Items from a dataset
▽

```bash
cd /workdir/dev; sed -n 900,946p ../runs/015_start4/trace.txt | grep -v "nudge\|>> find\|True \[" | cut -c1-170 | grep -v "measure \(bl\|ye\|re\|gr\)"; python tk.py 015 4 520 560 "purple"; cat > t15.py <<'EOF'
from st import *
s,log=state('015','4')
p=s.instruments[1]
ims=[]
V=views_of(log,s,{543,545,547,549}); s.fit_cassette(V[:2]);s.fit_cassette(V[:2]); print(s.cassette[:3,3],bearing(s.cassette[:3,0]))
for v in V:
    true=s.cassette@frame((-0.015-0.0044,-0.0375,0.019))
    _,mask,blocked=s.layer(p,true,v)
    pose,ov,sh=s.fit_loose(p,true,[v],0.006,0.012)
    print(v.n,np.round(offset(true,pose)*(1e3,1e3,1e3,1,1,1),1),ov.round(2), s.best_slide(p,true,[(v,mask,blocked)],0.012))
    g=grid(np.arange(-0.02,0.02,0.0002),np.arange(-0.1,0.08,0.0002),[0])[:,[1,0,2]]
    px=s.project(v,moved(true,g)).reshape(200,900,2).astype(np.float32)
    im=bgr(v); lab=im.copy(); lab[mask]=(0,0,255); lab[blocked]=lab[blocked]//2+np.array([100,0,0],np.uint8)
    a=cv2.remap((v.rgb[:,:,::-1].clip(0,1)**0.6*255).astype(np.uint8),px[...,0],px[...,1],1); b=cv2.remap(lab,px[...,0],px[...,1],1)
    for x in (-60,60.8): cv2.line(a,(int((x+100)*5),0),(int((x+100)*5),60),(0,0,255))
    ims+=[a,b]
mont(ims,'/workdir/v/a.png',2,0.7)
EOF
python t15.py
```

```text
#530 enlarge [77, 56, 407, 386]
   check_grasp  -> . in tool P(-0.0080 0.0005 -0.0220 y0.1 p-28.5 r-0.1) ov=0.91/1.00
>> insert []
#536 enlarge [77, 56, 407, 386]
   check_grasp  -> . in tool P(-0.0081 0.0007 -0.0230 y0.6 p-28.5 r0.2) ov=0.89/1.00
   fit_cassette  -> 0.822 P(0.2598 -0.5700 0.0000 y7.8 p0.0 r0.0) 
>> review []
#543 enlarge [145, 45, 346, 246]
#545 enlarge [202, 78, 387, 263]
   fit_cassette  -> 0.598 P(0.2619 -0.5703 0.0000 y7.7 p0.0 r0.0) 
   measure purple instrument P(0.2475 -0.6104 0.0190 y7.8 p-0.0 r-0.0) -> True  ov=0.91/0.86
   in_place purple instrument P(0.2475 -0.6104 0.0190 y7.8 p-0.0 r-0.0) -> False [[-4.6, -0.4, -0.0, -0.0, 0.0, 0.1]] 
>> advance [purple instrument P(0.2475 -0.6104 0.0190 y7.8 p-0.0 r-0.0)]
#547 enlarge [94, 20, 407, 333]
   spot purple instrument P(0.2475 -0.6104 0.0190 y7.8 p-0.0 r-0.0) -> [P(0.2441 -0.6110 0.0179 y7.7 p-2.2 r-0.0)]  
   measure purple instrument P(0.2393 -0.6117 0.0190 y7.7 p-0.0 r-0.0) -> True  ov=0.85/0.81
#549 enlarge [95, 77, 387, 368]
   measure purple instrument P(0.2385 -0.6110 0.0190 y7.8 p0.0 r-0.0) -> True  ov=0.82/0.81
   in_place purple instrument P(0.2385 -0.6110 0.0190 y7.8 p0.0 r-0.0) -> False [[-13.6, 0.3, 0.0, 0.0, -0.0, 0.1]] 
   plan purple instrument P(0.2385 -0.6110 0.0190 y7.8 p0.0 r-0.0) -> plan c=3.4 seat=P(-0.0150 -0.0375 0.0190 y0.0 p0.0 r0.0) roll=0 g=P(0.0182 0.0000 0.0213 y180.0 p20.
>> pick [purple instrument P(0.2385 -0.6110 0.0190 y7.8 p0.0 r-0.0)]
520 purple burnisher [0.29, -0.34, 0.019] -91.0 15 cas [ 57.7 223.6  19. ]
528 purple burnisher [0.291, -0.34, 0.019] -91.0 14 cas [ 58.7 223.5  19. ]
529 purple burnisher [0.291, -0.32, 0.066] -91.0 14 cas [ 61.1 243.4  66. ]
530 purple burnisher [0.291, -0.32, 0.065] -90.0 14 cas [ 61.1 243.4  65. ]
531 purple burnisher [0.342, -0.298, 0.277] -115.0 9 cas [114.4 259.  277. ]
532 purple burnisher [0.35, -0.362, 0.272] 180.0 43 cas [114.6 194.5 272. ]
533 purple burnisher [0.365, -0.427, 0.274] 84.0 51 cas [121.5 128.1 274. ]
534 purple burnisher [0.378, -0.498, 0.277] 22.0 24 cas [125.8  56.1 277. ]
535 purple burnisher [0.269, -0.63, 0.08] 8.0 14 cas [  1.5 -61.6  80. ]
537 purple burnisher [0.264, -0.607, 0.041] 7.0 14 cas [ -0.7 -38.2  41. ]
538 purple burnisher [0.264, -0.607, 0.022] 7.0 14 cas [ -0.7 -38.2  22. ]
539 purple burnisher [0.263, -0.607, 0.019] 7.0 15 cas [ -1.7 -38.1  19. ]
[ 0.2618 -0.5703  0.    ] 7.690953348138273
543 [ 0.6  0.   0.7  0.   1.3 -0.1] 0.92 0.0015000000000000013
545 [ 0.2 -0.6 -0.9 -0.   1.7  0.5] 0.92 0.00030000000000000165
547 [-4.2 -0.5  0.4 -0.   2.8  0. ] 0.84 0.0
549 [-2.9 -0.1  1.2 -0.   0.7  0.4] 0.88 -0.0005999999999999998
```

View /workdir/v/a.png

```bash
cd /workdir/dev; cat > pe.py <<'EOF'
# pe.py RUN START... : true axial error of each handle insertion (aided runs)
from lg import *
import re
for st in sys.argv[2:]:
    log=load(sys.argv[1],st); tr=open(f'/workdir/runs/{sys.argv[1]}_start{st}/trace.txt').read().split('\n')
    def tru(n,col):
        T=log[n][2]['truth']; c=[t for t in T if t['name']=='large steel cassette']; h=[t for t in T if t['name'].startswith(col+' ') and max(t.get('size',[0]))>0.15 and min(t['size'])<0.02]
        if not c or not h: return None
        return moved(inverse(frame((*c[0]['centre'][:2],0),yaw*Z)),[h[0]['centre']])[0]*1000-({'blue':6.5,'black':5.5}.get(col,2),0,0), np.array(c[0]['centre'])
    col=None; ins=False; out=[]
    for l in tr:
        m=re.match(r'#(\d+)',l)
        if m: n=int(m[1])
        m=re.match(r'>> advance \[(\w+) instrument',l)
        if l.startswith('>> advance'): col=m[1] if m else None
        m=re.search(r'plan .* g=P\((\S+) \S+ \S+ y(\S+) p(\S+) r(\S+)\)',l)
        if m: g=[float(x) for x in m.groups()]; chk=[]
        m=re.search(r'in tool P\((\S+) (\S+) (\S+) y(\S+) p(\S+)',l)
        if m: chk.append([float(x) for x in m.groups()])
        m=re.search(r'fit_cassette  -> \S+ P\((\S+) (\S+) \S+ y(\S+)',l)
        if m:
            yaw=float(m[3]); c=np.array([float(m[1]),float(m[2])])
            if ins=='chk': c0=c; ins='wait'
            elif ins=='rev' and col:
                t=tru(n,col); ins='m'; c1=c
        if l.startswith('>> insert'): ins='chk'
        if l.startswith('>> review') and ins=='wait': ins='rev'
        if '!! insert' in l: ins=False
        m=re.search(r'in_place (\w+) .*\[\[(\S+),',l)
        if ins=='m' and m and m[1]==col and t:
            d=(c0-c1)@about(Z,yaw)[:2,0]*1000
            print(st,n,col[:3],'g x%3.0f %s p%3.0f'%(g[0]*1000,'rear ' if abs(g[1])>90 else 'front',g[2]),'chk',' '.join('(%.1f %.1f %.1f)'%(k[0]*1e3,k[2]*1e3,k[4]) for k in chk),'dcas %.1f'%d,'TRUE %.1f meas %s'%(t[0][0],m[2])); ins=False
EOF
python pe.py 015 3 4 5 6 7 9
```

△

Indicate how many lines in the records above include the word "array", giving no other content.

3